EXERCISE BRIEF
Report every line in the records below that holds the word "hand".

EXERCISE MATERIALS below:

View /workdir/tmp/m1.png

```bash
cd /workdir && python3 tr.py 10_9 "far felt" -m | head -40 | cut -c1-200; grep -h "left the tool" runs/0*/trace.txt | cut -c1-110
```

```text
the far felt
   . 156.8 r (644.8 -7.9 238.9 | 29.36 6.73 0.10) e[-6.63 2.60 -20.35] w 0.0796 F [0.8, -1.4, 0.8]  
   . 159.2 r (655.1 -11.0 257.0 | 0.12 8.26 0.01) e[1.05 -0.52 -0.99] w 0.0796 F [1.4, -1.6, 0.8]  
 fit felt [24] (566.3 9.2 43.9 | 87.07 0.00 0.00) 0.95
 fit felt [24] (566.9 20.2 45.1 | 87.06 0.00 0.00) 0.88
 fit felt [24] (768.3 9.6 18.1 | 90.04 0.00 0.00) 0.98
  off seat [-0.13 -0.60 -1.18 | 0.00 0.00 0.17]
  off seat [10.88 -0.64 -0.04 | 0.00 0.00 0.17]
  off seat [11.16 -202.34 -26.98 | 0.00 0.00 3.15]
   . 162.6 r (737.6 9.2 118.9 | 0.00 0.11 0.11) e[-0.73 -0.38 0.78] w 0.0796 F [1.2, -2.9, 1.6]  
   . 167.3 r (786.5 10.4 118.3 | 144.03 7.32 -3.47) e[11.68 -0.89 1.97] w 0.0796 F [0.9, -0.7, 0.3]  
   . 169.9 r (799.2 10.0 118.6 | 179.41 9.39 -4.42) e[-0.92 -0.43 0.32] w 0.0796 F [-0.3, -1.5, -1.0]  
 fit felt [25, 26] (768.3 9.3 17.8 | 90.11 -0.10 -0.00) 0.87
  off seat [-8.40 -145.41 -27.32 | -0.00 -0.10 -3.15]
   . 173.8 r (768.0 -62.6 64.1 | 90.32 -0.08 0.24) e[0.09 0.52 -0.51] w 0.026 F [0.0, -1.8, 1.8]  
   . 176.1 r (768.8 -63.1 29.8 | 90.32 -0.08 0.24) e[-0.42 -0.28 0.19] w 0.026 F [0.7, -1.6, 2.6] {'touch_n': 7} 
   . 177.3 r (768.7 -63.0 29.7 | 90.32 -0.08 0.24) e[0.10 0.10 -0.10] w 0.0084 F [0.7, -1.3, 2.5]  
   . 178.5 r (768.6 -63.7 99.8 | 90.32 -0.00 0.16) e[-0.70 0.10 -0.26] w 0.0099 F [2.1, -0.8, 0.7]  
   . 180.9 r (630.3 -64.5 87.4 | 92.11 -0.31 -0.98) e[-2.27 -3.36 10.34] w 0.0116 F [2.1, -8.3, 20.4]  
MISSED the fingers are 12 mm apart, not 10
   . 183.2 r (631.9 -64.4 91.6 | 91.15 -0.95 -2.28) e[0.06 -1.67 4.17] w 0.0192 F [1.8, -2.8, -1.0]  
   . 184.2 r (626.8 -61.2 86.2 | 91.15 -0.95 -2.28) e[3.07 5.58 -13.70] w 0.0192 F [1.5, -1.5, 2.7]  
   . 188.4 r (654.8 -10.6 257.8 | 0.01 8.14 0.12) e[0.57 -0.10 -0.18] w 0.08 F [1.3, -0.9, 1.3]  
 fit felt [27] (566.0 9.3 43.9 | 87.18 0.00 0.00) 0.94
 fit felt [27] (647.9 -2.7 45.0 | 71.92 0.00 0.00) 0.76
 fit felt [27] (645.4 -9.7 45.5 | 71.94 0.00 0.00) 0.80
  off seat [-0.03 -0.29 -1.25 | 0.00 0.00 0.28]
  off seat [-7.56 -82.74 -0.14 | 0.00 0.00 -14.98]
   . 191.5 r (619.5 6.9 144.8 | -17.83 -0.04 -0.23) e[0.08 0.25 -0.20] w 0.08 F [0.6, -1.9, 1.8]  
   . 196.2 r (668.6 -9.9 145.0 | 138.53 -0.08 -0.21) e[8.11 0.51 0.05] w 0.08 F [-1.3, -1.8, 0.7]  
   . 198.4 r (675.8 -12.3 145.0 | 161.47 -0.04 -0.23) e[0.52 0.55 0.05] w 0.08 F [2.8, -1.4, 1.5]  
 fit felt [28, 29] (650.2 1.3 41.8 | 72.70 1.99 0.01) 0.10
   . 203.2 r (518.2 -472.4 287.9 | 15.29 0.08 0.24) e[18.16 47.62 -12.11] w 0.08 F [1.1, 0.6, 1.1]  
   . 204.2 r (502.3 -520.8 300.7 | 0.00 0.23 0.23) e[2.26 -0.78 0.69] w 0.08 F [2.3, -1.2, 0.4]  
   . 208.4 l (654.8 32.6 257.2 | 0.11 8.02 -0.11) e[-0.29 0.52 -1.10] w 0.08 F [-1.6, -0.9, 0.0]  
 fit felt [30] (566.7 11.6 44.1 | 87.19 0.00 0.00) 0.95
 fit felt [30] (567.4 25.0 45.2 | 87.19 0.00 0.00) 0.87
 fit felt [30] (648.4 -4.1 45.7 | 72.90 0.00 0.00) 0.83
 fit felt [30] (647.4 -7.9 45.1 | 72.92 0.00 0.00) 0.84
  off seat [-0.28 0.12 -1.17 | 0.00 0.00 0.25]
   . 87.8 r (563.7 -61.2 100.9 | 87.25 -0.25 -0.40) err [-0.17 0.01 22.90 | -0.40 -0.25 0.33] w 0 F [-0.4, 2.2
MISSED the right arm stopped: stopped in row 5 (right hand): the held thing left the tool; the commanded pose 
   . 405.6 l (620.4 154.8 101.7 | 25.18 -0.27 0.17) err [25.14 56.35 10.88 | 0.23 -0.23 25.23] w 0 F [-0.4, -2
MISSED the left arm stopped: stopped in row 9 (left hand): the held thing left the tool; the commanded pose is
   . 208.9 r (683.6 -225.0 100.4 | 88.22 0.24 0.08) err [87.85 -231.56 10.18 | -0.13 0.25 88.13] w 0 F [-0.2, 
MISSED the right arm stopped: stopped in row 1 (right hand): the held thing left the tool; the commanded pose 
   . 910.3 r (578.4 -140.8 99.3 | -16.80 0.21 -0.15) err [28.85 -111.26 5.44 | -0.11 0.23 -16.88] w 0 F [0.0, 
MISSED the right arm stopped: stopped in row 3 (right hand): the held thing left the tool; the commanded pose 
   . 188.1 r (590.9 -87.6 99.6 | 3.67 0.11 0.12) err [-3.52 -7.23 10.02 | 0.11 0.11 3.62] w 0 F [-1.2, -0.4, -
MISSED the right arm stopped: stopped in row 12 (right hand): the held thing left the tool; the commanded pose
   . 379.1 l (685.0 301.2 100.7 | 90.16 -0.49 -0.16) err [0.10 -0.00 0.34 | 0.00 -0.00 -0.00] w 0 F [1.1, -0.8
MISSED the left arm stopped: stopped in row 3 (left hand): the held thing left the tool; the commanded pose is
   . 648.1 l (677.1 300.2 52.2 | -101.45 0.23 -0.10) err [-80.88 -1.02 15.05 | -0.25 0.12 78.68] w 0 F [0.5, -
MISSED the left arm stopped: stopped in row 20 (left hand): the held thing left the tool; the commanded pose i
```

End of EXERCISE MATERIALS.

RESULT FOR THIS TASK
MISSED the right arm stopped: stopped in row 5 (right hand): the held thing left the tool; the commanded pose 
MISSED the left arm stopped: stopped in row 9 (left hand): the held thing left the tool; the commanded pose is
MISSED the right arm stopped: stopped in row 1 (right hand): the held thing left the tool; the commanded pose 
MISSED the right arm stopped: stopped in row 3 (right hand): the held thing left the tool; the commanded pose 
MISSED the right arm stopped: stopped in row 12 (right hand): the held thing left the tool; the commanded pose
MISSED the left arm stopped: stopped in row 3 (left hand): the held thing left the tool; the commanded pose is
MISSED the left arm stopped: stopped in row 20 (left hand): the held thing left the tool; the commanded pose i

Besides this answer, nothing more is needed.